NOVEMBER 2022 · ADVENTURE
On the Black Hill: Dreams of Inversion
Black Mountains, Wales
The forecast said temperature inversion. That particular condition where cold air pools in the valleys and the higher ground sits clear above it, with a distinct layer between them. The photographs you get from that — mountain tops above cloud, other peaks floating like islands — are the reason people go to the lengths they go to. Camp the night before. Be there for the light.

What actually happened was fog. Undifferentiated, complete fog. The Hatterrall Ridge on the Wales-Herefordshire border buried in it by the time we reached the summit. The Black Hill: 640 metres, and about 640 metres of visibility.
Bruce Chatwin's novel sends twin brothers through their whole lives on a farm below this ridge. They never really leave. Looking out into the white from the summit, with the trail disappearing after twenty metres and the cairn barely visible, you could understand something about that kind of narrowing.
Looking out into the white from the summit, you could understand something about that kind of narrowing.
The Black Hill — November 2022


The tent went up on the rocky ridgeline in the fog. A moss-covered outcrop nearby. Windswept heather at the margins of the track. The camp felt very exposed and very enclosed at the same time — you could hear the fog moving.

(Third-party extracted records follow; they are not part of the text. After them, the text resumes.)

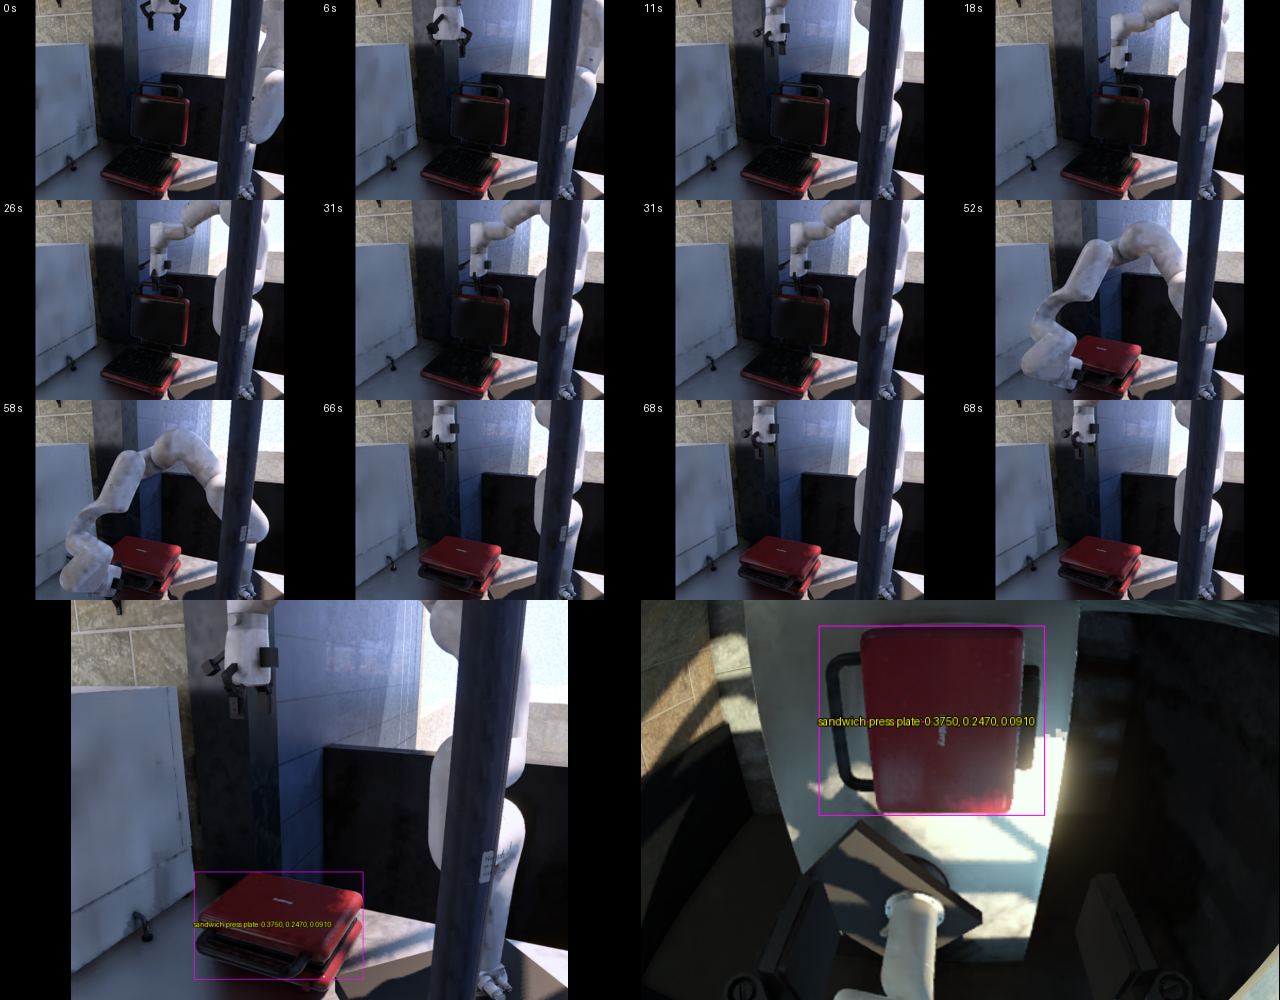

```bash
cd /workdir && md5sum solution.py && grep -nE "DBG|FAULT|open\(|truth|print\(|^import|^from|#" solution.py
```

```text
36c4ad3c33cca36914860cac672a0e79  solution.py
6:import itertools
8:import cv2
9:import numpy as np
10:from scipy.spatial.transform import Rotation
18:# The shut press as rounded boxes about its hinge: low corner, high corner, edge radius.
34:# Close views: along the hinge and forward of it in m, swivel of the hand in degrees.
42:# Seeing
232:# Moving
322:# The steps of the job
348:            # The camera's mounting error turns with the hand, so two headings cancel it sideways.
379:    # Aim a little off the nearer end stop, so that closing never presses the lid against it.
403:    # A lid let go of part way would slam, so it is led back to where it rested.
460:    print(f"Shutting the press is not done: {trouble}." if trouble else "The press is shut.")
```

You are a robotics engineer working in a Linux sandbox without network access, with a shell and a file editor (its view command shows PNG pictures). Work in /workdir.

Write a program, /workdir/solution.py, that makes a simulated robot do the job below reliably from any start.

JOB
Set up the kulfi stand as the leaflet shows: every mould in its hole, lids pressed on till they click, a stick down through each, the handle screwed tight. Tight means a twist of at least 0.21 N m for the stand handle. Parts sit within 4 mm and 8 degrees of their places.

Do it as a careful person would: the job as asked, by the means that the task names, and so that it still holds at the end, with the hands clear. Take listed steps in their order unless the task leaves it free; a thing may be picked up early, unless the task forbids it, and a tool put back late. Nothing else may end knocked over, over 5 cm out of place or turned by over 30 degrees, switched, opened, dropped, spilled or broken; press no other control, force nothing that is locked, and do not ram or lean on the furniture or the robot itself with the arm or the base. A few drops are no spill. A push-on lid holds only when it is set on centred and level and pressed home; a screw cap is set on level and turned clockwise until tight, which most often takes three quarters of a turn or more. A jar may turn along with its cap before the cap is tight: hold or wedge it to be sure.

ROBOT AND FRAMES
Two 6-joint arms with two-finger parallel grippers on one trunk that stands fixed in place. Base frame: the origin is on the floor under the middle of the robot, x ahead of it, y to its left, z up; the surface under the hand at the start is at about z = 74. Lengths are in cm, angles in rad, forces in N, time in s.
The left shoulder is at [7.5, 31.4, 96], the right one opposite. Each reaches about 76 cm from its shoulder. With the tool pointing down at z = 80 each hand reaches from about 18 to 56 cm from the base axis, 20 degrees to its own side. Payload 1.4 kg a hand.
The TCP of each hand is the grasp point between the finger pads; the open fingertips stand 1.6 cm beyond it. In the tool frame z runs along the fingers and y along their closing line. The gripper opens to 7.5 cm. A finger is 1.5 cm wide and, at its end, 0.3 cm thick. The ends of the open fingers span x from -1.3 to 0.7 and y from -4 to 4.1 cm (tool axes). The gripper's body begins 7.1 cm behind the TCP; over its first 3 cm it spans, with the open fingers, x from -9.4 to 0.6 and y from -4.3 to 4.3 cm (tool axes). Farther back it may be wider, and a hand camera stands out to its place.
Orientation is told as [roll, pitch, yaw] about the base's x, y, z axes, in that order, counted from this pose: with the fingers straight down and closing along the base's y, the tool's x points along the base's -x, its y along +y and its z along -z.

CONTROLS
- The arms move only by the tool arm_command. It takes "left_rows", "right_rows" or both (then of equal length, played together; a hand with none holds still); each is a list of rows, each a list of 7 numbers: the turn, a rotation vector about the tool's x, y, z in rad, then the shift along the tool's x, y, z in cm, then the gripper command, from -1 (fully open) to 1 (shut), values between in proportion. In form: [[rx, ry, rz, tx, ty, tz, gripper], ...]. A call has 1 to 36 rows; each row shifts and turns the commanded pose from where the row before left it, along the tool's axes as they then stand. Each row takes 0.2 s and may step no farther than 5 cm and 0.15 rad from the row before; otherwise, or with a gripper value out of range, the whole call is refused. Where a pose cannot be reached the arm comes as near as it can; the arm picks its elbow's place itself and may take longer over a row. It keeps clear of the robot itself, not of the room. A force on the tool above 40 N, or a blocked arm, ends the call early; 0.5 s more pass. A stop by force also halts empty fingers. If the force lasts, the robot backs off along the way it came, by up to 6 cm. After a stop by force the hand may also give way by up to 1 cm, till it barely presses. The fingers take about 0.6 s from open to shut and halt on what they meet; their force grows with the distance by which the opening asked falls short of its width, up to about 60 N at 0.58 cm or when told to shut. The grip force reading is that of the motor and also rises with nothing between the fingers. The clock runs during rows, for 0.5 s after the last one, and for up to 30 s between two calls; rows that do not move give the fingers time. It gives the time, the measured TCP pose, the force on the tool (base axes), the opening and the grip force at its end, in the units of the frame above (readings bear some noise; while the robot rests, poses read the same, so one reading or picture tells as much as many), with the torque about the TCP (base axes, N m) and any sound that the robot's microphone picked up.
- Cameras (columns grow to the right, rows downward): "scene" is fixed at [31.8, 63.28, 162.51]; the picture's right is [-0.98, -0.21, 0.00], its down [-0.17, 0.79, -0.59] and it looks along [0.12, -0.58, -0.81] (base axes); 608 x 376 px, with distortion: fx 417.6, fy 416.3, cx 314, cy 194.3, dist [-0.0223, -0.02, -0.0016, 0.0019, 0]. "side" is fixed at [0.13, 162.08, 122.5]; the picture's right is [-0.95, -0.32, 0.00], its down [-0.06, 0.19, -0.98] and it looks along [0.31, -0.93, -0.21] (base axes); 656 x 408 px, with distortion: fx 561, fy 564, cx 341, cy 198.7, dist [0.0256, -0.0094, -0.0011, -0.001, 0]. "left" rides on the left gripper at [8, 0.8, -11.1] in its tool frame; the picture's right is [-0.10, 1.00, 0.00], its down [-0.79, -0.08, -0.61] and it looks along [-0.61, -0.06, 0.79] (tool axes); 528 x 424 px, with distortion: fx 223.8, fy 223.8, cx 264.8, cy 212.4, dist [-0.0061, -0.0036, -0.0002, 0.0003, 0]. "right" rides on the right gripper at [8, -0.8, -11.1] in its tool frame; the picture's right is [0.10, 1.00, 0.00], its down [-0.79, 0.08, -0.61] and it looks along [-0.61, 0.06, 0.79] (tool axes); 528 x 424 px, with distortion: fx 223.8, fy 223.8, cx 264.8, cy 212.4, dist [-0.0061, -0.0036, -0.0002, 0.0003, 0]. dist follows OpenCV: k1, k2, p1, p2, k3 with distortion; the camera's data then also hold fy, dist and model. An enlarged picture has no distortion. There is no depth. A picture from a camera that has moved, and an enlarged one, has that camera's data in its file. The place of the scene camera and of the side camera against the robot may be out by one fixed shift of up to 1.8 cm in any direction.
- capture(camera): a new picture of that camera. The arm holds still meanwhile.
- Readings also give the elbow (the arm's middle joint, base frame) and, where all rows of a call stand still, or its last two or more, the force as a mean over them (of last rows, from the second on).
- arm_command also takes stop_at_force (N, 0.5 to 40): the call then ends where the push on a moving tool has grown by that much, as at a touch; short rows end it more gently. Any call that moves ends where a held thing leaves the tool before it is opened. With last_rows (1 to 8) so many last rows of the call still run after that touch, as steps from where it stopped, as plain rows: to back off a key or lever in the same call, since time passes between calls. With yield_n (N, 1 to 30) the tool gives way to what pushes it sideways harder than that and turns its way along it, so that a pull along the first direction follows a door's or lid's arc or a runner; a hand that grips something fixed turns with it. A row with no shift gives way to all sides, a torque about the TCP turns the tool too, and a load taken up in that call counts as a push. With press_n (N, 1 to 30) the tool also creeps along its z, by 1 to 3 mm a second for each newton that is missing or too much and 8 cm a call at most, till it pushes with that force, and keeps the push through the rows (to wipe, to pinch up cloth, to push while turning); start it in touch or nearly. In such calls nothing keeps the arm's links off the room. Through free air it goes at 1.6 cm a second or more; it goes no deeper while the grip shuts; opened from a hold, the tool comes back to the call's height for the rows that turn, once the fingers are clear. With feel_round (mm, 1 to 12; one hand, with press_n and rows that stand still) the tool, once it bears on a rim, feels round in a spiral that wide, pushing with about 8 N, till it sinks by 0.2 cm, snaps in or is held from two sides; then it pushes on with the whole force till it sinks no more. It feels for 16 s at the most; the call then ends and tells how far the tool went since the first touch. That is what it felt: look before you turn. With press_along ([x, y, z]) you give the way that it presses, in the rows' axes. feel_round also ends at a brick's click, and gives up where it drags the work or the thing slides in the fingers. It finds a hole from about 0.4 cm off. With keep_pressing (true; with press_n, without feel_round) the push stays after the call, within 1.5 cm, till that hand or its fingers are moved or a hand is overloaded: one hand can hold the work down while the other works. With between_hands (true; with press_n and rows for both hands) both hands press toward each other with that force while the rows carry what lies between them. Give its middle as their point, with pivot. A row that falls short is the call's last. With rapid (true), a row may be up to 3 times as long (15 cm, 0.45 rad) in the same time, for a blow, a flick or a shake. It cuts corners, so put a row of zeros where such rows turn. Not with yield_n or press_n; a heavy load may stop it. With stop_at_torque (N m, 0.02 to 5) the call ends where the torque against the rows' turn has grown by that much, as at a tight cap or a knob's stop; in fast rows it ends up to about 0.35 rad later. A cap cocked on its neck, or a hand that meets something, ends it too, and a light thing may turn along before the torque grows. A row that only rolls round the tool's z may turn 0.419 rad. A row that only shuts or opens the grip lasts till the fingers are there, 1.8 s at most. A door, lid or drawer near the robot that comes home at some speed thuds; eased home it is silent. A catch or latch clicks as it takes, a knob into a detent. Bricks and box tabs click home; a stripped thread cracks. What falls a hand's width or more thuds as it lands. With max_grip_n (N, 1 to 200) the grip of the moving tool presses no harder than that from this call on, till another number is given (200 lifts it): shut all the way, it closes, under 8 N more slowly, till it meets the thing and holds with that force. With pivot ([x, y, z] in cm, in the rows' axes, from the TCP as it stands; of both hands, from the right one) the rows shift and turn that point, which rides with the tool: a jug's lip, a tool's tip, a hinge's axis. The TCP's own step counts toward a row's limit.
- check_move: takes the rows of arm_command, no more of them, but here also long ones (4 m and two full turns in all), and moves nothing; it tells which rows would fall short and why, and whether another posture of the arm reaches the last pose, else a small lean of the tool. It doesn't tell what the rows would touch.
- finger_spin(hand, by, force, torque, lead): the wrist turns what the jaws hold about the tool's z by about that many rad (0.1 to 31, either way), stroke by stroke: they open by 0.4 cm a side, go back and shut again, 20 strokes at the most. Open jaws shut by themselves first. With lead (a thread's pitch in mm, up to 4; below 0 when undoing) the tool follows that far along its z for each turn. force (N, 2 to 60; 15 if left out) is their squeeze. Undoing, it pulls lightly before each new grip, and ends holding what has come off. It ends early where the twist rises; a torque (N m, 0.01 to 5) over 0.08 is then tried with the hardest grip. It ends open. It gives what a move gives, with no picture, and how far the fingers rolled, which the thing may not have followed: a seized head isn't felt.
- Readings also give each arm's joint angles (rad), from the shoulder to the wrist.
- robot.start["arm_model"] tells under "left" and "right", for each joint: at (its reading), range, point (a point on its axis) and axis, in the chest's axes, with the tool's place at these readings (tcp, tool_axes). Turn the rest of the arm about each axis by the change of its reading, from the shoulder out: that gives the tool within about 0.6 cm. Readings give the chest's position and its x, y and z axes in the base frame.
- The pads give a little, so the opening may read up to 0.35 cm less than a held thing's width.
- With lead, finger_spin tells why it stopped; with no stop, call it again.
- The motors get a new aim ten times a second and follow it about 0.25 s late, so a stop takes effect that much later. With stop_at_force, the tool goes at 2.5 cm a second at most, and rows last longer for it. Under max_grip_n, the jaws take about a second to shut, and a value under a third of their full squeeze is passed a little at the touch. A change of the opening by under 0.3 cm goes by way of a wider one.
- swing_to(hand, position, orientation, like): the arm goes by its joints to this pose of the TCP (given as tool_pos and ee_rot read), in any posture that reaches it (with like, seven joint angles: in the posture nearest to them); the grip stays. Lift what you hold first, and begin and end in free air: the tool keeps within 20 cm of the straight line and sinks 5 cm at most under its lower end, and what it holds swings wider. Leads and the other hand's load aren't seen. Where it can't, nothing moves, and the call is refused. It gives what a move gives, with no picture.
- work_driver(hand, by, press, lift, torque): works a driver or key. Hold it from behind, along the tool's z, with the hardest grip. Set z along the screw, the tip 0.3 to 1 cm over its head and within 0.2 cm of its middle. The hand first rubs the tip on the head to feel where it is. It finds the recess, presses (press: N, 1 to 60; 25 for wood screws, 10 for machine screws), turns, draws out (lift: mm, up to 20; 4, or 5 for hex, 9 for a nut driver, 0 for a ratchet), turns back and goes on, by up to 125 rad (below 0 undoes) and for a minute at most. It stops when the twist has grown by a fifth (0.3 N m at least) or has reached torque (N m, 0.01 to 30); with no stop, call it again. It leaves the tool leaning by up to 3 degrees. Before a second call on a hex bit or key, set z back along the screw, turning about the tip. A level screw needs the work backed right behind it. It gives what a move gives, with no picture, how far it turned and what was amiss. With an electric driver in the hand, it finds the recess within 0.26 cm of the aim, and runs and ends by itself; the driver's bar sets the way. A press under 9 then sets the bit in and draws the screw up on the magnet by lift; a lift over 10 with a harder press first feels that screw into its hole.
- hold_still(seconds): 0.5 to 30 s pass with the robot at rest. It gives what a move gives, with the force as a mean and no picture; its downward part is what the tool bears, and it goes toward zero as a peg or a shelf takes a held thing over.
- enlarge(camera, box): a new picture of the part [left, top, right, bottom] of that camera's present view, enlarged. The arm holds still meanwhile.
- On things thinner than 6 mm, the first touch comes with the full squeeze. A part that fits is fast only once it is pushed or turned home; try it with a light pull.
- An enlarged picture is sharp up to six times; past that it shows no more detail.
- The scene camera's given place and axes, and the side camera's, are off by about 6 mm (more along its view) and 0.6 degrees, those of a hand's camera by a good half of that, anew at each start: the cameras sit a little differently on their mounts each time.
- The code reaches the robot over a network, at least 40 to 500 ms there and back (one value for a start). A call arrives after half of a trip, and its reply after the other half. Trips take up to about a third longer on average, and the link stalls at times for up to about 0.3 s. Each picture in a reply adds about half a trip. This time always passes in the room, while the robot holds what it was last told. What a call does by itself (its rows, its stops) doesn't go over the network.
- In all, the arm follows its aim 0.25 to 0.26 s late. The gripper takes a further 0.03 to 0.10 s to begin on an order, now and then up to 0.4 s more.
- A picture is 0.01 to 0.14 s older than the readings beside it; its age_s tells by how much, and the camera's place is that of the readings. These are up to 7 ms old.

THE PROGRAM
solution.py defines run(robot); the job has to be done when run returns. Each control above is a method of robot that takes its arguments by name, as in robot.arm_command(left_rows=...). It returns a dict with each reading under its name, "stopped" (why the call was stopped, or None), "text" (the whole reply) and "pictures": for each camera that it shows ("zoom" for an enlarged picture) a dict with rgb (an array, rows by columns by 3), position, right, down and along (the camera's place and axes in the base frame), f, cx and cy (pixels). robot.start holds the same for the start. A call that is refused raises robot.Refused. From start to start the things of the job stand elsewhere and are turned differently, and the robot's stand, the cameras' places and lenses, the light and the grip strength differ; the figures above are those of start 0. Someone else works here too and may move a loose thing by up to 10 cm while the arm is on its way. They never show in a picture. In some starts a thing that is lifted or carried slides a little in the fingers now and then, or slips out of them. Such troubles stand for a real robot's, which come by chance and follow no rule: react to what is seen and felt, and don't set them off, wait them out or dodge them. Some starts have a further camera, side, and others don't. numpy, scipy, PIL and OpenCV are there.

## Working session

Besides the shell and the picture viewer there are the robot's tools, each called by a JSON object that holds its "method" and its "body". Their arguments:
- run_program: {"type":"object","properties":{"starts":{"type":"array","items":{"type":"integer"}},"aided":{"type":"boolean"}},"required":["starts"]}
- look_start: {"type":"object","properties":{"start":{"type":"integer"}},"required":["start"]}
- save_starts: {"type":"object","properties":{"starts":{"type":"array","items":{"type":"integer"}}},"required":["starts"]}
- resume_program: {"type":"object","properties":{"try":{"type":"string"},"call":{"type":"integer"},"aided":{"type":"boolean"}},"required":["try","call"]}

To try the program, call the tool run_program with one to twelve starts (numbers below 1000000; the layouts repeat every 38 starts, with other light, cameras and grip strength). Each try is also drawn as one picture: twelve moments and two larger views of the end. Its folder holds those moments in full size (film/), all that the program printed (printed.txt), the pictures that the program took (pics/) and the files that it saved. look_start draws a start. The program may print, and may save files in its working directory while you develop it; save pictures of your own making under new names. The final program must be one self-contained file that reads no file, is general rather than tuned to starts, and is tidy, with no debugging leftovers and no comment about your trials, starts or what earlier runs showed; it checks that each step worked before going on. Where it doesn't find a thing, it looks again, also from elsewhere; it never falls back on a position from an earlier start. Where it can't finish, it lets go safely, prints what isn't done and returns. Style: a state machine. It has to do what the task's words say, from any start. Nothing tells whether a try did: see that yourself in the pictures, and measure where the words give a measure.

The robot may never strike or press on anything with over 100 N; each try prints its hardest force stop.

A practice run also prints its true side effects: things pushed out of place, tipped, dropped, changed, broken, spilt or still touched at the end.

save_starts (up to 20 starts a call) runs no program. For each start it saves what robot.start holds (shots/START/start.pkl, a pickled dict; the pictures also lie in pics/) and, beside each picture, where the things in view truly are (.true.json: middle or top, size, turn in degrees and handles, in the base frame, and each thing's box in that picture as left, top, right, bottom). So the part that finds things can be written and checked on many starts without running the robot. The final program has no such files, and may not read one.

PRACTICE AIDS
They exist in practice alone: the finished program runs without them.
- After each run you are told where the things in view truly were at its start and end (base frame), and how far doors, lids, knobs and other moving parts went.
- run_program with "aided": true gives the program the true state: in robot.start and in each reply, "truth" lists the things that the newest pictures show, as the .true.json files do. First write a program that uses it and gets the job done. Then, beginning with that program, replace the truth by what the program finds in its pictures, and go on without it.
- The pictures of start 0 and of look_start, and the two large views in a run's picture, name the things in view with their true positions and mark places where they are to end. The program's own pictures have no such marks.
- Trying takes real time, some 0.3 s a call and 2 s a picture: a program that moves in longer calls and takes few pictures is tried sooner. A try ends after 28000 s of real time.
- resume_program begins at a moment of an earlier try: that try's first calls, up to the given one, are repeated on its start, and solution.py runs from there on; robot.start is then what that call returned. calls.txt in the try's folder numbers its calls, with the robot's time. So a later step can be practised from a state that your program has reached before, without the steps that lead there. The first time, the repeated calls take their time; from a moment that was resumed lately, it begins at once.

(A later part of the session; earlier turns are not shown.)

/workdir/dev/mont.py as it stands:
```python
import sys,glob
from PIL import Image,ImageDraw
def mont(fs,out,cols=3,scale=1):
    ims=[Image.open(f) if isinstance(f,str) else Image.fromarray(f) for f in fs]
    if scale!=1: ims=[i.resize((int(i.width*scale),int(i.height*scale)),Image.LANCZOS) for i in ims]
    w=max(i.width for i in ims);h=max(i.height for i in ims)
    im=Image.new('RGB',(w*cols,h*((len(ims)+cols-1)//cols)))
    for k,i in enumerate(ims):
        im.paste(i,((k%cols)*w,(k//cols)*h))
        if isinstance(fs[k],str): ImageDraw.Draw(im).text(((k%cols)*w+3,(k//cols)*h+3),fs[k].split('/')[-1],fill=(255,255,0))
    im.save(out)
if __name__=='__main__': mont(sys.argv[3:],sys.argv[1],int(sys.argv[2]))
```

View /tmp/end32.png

In the morning: no sun. More fog. The inversion had not materialised. We had the ridge to ourselves for a while, then came the hikers, then a group with goats — actual goats — navigating the path with more confidence than anyone else out there. Gnarled trees on the slope below. A silhouette on the summit dissolving into white behind them.
A standing stone, barely discernible through the mist. A summit cairn that came and went depending on how the fog moved. Two hikers ahead of us on the ridge, visible and then not.
That's what we got. No inversion, plenty of fog.